8月9日以降、ロシア支配下にあるクリミア半島サキ航空基地を始め、ベラルーシのジャブロフカ飛行場などで爆発が起きています。


例によってロシア当局などは事故と表明しており、攻撃による被害である事を否定しています。

ウクライナ側も関与を明確にしておらず、爆発の原因は明らかになっていません。


では、ロシア側の言うように事故かと言われれば、明らかにNOです。

爆発後の被害状況を衛星写真で確認する限り、少なくともサキ航空基地の爆発は、分散駐機している航空機を破壊する意図が明確に見てとれます。弾薬庫等の火災といった偶発的事故であれば、被害の端緒となる施設を中心に被害は広がり、距離に応じて減衰しますが、被害は航空機を中心に各個撃破に近い形で生じています。

一方、ベラルーシのジャブロフカ飛行場は被害状況がサキ航空基地と異なるようにも見受けられます。爆発が断続的に複数回確認されていることから、ベラルーシ当局の火災とする説明と異なっている事は確かですが、衛星写真で見る限りクリティカルな被害が確認できず、破壊活動としては目的が不明瞭です。

現時点における推測ですが、同飛行場をロシアに使用させているベラルーシに対する牽制・警告的な意味合いの攻撃ではないかと思われます。


サキ航空基地の爆発は、当初から原因が注目されていました。

長距離ミサイルによる攻撃、射程300kmに及ぶロケット砲によるものなどなど(誰も事故とか思っちゃいねえ)。この爆発が注目を集めた理由は被害の大小ではなく、前線から数百km離れたクリミア半島で起きたことにあります。

これまでも述べてきたようにウクライナに装備を供給しているアメリカは射程数百kmに及ぶミサイル等の供与は避け、ロシア領への直接攻撃はしないようウクライナに求めていました。

このため、ロシアによる南部侵攻の大動脈でありながら、クリミア半島はこれまで直接攻撃を受ける事がありませんでした。

この爆発はどうやって?クリミア半島はウクライナ領であってもロシアが8年間も支配しており、ミサイル攻撃であればアメリカはこれを容認したのか?

だとすれば大きな転機であるのは間違いありません。ロシアとクリミア半島を繋ぐクリミア大橋への攻撃も現実味を帯びてきます。
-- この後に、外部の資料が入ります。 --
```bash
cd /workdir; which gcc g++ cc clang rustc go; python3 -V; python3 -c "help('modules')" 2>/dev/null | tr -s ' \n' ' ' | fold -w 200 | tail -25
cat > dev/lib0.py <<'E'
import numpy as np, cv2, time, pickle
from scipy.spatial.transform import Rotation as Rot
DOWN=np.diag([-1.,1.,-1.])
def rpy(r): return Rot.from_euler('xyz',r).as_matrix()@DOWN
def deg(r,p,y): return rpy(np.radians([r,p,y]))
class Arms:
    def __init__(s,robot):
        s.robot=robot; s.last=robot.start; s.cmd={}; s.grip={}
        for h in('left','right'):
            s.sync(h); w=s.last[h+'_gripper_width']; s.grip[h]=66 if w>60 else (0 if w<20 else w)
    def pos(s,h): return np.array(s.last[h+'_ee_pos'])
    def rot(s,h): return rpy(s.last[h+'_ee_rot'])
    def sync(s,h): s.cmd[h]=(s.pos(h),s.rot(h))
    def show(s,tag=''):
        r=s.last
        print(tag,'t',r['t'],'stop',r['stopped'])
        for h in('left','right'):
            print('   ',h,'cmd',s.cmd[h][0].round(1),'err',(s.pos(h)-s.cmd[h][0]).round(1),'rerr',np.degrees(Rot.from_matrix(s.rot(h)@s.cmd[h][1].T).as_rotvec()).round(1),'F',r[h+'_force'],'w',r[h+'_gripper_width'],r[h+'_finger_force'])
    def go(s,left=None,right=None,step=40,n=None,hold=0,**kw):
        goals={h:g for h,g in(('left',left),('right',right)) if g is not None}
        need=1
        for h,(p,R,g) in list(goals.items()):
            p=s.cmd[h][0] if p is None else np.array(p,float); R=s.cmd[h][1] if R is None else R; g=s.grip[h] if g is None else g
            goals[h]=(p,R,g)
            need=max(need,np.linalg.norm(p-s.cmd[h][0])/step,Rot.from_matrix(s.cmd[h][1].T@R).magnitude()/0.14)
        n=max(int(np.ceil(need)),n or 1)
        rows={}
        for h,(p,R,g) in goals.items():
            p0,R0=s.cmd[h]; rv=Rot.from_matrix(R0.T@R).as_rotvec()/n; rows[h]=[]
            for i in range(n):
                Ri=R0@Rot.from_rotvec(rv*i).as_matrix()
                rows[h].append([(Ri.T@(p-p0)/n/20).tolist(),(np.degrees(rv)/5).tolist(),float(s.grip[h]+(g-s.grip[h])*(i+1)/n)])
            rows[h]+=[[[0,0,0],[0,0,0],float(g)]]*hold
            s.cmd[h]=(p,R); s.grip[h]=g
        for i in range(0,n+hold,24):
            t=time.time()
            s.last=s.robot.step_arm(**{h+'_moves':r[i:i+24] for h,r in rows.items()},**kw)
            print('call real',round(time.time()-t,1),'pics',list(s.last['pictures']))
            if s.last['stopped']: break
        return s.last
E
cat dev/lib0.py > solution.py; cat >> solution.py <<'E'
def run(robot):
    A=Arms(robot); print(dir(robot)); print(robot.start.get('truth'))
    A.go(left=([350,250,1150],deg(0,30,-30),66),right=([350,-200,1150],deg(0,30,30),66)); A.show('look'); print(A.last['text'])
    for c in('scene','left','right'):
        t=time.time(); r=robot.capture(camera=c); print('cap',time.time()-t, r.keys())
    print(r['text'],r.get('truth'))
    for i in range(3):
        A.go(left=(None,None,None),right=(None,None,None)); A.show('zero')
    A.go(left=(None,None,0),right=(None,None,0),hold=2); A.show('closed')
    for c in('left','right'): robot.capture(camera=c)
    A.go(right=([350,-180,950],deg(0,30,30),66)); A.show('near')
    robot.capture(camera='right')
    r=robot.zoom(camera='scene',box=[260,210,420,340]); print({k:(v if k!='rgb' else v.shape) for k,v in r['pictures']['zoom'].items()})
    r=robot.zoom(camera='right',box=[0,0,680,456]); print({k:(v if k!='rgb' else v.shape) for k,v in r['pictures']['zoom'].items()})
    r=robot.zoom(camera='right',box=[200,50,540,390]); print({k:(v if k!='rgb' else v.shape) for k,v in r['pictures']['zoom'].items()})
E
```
世界中のウクライナウォッチャーが注目するのも当然ですが、おそらくミサイル等の飛翔体による攻撃ではないでしょう。

根拠は幾つかありますが、やはり、衛星写真から見て取れる「爆発は単発ではなく、個別に航空機が破壊されている」状況にあります。

確かに航空機は貴重な装備ですが、数百kmの射程を持つミサイル等で各個撃破するのは効率が悪すぎますし、そもそも現時点で供与が確認されている装備の中にそれを可能にするものがありません。


では、この爆発は何なのか。


結論から言うと、爆発当初よりミサイルなどと並び可能性が言及されていた存在、パルチザンによるものと考えられます。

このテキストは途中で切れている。